Search engines within web sites enable users
to locate specific information with a few keystrokes and mouse clicks.
They create the possibility for realizing elements of Nelson's "docuverse,"
a network of interconnected documents that dramatically increases the
ability to share information.
More importantly, the nonlinear, reader-centric
elements of hypertext actually make information retrieval relatively straightforward
for the user with the appropriate search skills. The literate hypertext
user picks her way through hypertext in a quest for the information she
seeks at any particular moment.
These informational capabilities of hypertext are what interest citizen
and consumer groups, government agencies and institutions, and even commercial
enterprises in hypertexts. Almost anyone can insert almost any information
into the web of material on the internet.
The research paper or report
provides information to the reader, and need not be at odds with the information
richness of hypertext. But this feature of hypertext does complicate a
central element of the academic research essayan argument, or what
Kolb calls "a line" ("Socrates" 326).
As Janangelo discovered when he received his first hypertext "essays"
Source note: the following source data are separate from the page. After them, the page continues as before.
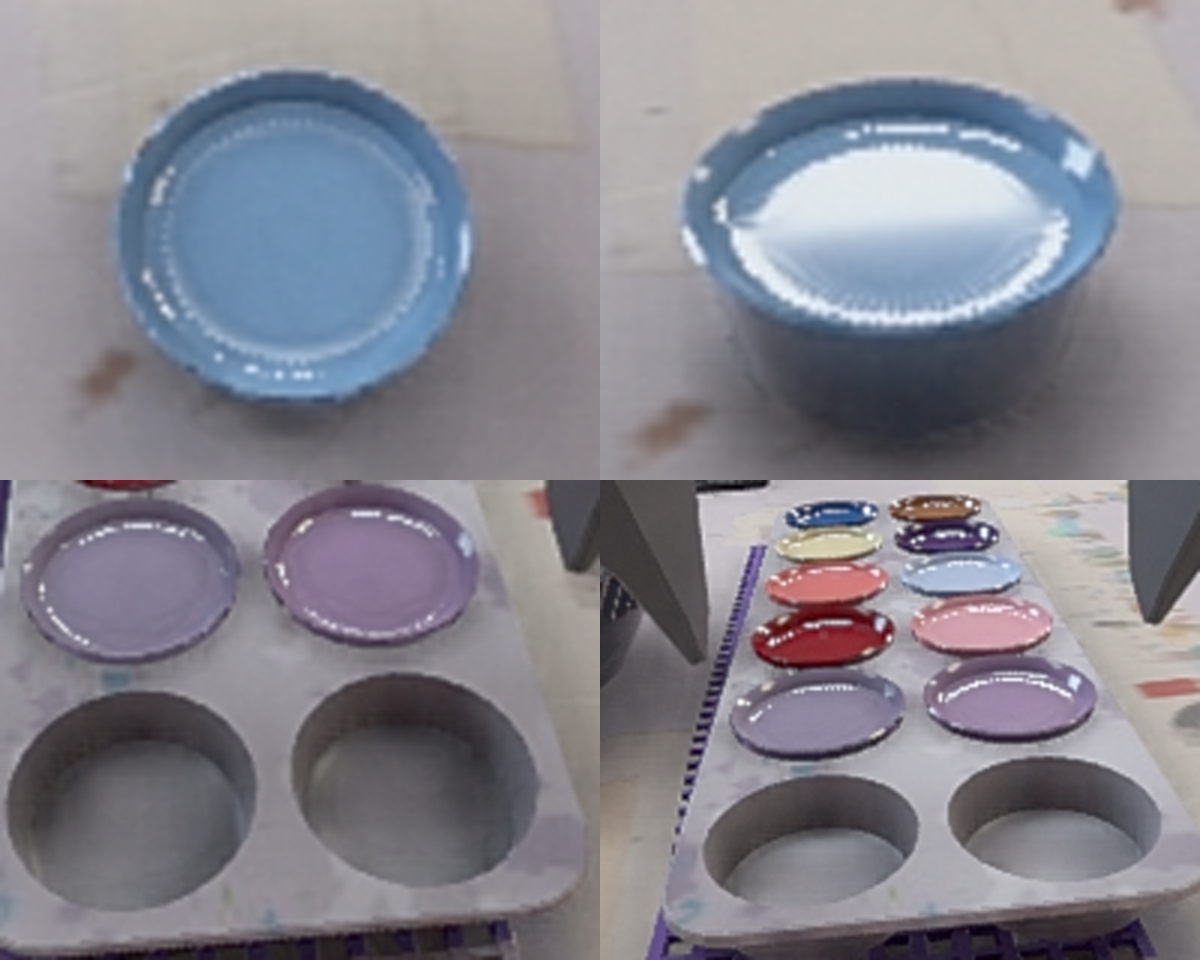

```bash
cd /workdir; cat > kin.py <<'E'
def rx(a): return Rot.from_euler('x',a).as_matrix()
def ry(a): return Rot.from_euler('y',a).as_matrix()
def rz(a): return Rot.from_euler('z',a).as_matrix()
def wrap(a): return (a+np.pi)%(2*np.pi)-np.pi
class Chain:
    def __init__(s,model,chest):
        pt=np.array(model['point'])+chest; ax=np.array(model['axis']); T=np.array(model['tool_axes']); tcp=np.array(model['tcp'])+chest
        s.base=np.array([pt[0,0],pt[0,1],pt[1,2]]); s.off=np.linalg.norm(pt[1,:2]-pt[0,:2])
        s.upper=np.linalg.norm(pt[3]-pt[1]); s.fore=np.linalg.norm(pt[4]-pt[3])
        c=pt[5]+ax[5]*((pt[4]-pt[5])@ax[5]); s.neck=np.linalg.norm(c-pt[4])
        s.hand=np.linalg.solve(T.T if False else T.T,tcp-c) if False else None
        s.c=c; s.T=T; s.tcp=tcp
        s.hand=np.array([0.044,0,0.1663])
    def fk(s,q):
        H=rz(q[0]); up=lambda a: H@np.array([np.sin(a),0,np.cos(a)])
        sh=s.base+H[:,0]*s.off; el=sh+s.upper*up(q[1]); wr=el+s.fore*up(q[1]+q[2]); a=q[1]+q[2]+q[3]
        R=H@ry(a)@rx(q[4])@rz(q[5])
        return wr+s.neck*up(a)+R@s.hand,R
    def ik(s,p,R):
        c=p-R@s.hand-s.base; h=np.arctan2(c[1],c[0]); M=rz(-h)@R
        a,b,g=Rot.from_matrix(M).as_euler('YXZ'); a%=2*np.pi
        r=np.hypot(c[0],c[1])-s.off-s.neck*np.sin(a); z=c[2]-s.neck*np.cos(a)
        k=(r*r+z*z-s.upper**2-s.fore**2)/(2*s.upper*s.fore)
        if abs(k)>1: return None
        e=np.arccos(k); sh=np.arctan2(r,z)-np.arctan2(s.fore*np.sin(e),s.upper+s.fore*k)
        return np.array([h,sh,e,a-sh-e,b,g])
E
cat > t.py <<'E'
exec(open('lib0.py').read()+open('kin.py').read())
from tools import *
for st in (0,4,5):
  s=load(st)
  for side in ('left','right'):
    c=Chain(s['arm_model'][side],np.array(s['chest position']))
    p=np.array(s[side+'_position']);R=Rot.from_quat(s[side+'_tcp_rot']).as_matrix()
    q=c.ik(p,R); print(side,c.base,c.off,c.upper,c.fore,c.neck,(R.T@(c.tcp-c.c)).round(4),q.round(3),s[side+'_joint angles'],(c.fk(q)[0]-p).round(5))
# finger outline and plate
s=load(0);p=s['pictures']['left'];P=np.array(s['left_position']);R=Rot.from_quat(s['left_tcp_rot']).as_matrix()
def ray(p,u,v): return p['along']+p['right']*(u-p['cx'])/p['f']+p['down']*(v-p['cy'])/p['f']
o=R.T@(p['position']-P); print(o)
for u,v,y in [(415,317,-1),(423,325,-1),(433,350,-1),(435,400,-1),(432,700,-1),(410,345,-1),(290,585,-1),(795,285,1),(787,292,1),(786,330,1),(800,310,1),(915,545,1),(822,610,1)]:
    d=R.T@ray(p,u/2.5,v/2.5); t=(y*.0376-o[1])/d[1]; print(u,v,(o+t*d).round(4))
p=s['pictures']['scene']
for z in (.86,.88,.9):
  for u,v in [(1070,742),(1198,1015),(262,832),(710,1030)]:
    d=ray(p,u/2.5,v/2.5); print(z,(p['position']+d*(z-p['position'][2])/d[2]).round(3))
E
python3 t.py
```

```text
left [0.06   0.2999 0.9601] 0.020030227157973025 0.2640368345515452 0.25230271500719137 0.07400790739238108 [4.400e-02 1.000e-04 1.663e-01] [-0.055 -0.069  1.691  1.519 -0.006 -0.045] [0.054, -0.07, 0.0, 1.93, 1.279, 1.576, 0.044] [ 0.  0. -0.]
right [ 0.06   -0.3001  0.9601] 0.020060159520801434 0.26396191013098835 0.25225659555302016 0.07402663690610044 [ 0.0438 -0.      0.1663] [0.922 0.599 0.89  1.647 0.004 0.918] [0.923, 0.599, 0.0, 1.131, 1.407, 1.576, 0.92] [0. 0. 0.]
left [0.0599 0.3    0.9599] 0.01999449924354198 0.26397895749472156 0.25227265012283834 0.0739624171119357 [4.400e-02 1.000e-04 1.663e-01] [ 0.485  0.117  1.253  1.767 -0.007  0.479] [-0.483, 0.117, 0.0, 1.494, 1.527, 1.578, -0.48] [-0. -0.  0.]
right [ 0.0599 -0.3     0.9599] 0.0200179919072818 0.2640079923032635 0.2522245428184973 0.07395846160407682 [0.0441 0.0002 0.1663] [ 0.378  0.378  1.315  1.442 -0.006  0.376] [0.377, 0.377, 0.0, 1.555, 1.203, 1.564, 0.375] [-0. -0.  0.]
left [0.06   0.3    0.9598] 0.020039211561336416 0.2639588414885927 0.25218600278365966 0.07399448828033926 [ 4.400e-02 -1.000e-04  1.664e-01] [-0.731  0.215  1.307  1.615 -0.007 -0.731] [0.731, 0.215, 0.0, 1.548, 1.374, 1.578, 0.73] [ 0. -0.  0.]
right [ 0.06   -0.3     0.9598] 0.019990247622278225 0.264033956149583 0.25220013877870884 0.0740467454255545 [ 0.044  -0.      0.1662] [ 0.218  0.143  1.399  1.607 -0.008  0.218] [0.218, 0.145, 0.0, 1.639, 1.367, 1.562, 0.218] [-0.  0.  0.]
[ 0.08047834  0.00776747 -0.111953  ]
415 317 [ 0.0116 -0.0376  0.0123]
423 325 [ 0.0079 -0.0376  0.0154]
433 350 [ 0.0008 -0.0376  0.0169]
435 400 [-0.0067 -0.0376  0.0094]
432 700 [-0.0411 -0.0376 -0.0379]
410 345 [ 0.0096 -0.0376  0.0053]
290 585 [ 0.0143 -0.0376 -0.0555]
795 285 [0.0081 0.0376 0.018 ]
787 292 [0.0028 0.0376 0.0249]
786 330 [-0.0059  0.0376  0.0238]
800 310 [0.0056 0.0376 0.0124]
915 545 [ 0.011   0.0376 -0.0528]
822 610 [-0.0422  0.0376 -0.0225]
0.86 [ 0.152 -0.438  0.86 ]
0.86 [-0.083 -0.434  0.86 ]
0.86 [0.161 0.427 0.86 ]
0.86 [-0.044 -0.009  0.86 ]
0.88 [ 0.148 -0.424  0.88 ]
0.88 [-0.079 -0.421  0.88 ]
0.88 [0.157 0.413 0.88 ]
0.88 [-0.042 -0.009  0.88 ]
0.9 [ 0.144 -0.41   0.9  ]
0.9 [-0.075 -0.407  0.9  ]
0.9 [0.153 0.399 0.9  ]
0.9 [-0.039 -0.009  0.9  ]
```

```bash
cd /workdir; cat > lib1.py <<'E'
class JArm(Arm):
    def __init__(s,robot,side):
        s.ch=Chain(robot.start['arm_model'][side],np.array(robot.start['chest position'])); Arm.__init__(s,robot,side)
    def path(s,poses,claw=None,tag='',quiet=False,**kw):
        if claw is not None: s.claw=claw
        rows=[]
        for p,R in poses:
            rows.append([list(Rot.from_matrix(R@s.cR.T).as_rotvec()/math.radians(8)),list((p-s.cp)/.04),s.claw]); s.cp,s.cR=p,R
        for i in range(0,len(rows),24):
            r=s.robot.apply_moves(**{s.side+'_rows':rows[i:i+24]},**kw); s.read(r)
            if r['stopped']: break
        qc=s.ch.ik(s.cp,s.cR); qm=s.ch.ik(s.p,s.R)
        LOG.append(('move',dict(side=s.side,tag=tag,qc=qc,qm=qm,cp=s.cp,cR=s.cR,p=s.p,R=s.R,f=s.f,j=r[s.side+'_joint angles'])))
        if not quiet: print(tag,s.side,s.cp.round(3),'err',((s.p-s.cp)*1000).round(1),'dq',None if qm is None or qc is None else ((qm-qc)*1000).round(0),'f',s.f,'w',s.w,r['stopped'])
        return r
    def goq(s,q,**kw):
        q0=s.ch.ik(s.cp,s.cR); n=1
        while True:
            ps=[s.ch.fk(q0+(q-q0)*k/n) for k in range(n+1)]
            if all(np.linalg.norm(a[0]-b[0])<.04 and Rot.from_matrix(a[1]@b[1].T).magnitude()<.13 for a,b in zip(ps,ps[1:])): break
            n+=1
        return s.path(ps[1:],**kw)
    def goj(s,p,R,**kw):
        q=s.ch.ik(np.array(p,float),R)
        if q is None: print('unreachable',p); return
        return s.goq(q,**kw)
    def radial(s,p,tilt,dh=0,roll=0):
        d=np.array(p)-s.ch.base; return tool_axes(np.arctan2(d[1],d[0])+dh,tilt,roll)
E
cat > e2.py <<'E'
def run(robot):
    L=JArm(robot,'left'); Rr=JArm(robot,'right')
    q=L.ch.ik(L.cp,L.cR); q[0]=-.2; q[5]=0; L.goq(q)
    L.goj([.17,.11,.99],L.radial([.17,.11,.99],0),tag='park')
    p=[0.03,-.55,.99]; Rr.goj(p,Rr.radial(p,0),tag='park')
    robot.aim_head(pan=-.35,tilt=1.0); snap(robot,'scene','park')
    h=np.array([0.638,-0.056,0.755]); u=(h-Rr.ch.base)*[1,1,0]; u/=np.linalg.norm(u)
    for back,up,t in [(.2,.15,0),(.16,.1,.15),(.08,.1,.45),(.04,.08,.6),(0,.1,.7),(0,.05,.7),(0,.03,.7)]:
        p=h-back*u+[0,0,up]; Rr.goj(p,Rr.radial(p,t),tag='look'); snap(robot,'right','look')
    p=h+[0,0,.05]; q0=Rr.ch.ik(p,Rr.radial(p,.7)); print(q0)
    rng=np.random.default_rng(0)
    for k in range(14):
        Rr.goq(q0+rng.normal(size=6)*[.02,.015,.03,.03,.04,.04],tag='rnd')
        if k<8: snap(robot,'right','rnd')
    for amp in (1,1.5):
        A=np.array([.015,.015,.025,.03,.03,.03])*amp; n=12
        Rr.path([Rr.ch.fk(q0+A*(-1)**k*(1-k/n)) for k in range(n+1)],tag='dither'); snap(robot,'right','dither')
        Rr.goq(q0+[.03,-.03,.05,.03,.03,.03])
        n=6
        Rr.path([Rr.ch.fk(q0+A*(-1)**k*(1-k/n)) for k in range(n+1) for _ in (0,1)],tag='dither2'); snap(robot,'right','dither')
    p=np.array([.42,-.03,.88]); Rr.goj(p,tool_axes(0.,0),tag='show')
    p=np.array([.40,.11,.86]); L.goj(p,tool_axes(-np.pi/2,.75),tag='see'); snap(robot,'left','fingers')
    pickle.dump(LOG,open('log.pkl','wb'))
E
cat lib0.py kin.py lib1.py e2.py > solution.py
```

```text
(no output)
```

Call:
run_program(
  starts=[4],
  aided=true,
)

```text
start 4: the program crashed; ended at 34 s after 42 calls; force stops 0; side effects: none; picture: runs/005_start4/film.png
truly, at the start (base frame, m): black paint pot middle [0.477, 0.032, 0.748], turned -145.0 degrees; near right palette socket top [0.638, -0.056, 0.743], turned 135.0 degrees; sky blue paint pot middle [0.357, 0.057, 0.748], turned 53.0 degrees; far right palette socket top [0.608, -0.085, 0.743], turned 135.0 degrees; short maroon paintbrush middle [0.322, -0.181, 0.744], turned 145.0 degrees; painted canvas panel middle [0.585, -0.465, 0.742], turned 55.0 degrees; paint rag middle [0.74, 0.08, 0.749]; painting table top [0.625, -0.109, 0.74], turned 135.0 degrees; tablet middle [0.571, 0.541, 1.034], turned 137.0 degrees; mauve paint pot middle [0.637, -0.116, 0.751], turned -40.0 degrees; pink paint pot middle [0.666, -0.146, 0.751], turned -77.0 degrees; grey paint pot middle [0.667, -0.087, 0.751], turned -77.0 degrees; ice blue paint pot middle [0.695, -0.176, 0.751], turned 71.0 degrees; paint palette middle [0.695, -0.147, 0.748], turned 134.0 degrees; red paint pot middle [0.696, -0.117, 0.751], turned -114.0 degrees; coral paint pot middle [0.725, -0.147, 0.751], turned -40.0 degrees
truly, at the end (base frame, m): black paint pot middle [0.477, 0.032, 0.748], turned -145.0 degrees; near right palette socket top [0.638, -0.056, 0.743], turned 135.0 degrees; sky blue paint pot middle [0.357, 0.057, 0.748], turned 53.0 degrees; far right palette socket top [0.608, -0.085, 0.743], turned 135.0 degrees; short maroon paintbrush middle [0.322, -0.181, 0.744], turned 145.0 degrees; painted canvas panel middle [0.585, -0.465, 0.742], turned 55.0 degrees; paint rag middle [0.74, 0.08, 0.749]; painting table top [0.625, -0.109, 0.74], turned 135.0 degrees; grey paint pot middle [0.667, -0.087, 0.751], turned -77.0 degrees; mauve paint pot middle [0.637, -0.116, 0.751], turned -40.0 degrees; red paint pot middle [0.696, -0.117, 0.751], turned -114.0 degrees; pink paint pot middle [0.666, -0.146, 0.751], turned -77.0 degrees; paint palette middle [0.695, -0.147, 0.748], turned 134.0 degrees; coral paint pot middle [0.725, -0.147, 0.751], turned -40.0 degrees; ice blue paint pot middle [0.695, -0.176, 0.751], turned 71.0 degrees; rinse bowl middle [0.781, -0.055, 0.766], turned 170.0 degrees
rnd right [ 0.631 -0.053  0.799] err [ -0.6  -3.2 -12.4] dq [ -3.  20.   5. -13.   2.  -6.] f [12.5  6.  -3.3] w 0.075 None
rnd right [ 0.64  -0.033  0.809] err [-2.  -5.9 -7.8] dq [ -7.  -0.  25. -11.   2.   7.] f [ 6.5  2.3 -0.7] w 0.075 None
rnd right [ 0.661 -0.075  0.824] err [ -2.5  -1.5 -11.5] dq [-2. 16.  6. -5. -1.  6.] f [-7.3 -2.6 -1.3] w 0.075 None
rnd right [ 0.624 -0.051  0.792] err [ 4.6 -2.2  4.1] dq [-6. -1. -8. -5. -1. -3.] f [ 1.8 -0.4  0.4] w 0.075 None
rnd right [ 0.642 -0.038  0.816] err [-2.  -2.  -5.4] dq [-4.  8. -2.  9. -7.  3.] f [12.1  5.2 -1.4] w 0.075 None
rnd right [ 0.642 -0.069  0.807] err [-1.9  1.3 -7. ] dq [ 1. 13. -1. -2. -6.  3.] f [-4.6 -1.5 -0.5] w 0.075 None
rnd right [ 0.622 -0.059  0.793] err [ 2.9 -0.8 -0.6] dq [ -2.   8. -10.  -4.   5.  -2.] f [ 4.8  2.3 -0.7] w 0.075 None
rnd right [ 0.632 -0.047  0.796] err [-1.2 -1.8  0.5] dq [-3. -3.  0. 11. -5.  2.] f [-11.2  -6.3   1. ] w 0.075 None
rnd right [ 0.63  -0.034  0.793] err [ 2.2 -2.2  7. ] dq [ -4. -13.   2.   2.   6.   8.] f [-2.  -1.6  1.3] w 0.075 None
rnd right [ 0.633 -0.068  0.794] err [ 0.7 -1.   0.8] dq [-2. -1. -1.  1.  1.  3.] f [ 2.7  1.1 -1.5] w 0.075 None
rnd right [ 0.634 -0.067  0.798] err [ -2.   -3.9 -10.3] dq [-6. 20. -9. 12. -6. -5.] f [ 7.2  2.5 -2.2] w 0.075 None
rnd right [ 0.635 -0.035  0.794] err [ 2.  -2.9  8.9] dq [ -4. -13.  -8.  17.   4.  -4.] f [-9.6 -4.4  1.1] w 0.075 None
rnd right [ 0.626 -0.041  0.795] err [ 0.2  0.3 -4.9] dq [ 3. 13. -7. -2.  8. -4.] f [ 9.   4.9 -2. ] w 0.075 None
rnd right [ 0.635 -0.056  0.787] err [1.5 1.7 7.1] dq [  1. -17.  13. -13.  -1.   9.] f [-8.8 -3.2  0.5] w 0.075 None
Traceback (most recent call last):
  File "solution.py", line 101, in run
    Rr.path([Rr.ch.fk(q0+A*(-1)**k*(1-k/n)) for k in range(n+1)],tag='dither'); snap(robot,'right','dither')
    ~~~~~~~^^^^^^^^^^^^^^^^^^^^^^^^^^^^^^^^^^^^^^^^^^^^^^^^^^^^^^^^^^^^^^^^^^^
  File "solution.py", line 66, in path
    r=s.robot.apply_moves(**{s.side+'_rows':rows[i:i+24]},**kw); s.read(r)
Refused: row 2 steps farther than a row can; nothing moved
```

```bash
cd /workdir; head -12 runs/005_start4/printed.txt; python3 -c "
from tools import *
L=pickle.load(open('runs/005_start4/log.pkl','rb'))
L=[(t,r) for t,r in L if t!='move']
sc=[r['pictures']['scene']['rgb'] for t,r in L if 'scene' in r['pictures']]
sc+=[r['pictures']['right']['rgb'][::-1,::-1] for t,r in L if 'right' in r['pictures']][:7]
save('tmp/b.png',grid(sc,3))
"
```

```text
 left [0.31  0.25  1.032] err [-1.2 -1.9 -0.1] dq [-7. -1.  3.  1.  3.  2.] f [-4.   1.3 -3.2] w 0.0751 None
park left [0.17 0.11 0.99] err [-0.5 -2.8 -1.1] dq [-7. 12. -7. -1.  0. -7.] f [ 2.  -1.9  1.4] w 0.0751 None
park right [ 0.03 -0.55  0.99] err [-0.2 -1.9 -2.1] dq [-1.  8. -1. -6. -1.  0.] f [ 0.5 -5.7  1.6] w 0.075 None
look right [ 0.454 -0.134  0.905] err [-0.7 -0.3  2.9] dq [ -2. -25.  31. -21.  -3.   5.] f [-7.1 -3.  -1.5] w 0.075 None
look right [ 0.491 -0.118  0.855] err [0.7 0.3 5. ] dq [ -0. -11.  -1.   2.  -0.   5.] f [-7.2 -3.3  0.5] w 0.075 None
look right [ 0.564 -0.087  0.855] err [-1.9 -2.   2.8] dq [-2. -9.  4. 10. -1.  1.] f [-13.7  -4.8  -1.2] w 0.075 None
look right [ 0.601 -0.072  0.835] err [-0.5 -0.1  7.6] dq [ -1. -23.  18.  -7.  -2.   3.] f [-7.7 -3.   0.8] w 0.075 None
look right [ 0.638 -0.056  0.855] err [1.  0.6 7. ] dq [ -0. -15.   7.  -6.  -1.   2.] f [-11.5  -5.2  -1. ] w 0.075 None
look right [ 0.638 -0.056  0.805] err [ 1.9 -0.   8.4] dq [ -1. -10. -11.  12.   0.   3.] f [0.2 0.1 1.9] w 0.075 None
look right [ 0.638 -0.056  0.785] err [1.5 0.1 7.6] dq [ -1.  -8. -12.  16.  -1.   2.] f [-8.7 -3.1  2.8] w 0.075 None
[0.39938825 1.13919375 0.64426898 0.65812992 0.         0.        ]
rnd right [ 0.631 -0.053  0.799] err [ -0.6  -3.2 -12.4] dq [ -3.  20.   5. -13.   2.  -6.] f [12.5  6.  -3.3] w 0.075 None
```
from students, the author faces a practical
tension beween the focus of an academic research essay and the centrifugal,
information-rich properties of hypertext. Compounding this tension is
the reality that users approach hypertexts in instrumentalist terms, reading
only pieces of any hypertext. "Hypertext can turn a reader into a
wanderer" (Janangelo 30).
How does the author of a hypertext research essay convince or persuade
a user of her position when the user engages only a small fraction of
the hypertext, or navigates in fits and starts?
The most common approaches to hypertext argument still evade this issue.
(Briefly review the hypertexts recently published in this, or almost any,
online academic journal.) They abandon a serious effort to explore nonlinearity
and settle for versions of linear hypertext, what I am here calling the
HTML essay and the extralinear
essay.
I want to suggest a more nuanced approach to the research
essay, an approach that involves constructing multilinear
hypertexts.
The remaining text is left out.